Committed to improving vascular health
Novant Health’s vascular specialists in the greater Charlotte and Winston-Salem areas are leaders in treating vascular disorders with innovative procedures and an individualized approach to your specific treatment plan.
What is vascular disease?
Vascular disease refers to any condition that interferes with how blood flows through your body's network of blood vessels. That includes vascular issues with arteries, veins, the lymphatic system and blood abnormalities. Common vascular conditions include:
- Peripheral Arterial Disease (PAD) – a narrowing or blockage of blood vessels from the heart to the legs caused by plaque. Peripheral Vascular Disease (PVD) is the narrowing of blood vessels outside the heart and brain.
- Deep Vein Thrombosis (DVT) – a blockage caused by a blood clot, usually in the legs.
- Aneurysm – a bulge or bubble in a blood vessel.
- Claudication - pain experienced during or after exercise due to inadequate blood flow to muscles in the leg or other limbs.
Novant Health treats these and many other vascular conditions.
What causes vascular disease?
The risk factors for vascular disease include elevated cholesterol, high blood pressure and diabetes. Some people are genetically predisposed to vascular disease, and those who smoke or use tobacco are at higher risk. Vascular disease can also be caused by an infection, blood clot, injury or as a side effect of certain medications.
What are symptoms of vascular disease?
Symptoms vary depending on the type of vascular disease but may include pain, cramps, numbness or tingling in the extremities, swelling, discoloration, and severe stomach pain and vomiting. If left untreated, vascular disease can lead to serious issues such as stroke, heart attack and death.

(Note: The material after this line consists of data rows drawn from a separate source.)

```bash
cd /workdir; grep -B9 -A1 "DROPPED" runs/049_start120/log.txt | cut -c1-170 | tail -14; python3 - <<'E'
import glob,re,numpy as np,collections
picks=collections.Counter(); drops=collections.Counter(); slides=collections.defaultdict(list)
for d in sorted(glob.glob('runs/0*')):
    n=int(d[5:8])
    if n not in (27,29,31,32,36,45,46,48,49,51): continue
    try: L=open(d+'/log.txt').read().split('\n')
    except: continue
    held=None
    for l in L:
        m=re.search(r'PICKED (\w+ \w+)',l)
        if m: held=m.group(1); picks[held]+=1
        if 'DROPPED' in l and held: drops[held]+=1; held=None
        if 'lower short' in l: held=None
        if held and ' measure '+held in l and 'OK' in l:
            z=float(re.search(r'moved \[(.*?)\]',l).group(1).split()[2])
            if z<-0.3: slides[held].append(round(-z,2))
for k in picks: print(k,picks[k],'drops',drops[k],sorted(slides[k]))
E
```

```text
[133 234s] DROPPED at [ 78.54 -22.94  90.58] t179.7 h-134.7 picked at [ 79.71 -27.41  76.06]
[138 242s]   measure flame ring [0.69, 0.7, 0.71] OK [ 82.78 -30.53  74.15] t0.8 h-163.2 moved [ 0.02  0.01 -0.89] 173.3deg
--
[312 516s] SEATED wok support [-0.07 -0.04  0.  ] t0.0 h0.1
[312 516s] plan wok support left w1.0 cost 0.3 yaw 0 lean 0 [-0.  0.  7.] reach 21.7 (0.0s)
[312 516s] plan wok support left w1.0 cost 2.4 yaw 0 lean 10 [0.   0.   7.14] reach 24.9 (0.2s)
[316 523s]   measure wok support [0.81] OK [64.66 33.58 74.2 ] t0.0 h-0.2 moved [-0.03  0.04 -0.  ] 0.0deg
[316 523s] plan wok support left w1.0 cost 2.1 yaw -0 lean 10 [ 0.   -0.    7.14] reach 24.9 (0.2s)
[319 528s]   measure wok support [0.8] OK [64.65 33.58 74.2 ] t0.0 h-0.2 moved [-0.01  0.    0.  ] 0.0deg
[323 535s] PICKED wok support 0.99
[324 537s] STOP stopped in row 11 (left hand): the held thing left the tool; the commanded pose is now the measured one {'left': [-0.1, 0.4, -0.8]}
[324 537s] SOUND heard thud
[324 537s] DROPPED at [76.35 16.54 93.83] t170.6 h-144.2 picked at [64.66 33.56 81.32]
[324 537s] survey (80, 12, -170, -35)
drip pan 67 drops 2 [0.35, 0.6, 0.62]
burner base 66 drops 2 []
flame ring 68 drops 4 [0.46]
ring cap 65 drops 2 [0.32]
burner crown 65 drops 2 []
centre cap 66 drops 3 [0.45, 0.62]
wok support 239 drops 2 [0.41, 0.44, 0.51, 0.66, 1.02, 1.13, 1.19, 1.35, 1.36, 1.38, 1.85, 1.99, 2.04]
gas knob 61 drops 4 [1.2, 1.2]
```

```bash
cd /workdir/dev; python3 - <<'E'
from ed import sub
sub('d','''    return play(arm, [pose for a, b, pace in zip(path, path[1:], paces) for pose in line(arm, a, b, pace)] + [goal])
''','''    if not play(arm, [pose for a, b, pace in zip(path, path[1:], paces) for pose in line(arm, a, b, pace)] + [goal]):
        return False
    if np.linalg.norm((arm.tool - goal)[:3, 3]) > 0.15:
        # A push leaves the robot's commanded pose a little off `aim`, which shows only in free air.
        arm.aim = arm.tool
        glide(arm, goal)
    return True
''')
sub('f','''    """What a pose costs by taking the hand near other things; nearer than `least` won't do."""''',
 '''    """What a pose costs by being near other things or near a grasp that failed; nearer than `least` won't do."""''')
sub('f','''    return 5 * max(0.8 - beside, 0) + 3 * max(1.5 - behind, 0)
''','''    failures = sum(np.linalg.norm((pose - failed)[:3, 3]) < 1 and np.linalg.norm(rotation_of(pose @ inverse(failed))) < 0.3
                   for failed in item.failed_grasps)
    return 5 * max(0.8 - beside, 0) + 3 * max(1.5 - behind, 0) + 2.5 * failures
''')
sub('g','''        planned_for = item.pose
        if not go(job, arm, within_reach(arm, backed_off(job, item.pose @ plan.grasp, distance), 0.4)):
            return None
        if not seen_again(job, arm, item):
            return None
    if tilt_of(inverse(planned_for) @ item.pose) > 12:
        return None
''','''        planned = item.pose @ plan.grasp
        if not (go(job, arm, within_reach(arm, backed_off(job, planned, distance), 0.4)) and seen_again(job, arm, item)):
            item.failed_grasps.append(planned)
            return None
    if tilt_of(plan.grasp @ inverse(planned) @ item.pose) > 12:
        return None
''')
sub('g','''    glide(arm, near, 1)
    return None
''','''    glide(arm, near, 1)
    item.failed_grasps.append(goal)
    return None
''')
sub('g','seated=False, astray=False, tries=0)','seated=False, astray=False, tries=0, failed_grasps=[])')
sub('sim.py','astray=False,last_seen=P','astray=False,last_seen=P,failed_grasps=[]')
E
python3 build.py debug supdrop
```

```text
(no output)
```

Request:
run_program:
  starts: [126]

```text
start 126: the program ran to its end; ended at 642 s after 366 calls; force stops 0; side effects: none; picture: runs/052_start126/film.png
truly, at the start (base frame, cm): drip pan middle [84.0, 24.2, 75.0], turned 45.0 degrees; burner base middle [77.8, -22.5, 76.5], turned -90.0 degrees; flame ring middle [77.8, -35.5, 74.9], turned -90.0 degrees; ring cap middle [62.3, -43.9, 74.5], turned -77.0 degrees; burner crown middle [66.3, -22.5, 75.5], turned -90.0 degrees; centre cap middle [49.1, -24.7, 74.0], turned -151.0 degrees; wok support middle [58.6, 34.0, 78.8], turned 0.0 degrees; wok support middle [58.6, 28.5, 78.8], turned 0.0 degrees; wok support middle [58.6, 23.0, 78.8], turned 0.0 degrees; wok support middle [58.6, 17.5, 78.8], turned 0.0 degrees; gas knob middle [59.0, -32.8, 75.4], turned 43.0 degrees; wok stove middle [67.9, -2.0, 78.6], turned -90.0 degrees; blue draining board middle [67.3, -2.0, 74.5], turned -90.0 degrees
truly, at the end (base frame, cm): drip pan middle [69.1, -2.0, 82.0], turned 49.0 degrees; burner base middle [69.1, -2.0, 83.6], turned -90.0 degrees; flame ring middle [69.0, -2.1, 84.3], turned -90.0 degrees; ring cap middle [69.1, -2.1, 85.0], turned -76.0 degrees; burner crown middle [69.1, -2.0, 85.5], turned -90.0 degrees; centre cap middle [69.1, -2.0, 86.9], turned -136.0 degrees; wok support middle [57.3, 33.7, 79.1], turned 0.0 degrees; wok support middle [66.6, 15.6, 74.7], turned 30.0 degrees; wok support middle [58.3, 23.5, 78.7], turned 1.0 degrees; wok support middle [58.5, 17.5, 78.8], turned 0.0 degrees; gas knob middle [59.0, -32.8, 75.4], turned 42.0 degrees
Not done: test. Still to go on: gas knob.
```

How is vascular disease diagnosed?
Diagnosis usually begins with a physical examination and a thorough medical history review. Depending on your symptoms, your physician may order blood work or imaging tests to look inside your blood vessels. These tests might include a vascular ultrasound or an angiogram, where a small catheter is inserted into an artery to look for blockages or narrowing.
Vascular Disease Treatment
Eating a heart-healthy diet low in fat, cholesterol and sodium, exercising at least 30 minutes per day and quitting smoking can help prevent or reduce the severity of vascular disease.
Medications are prescribed to treat most patients with vascular disease. Cholesterol-lowering statins, blood pressure medicine, blood thinners and drugs that dissolve clots and help control blood sugar levels may be recommended.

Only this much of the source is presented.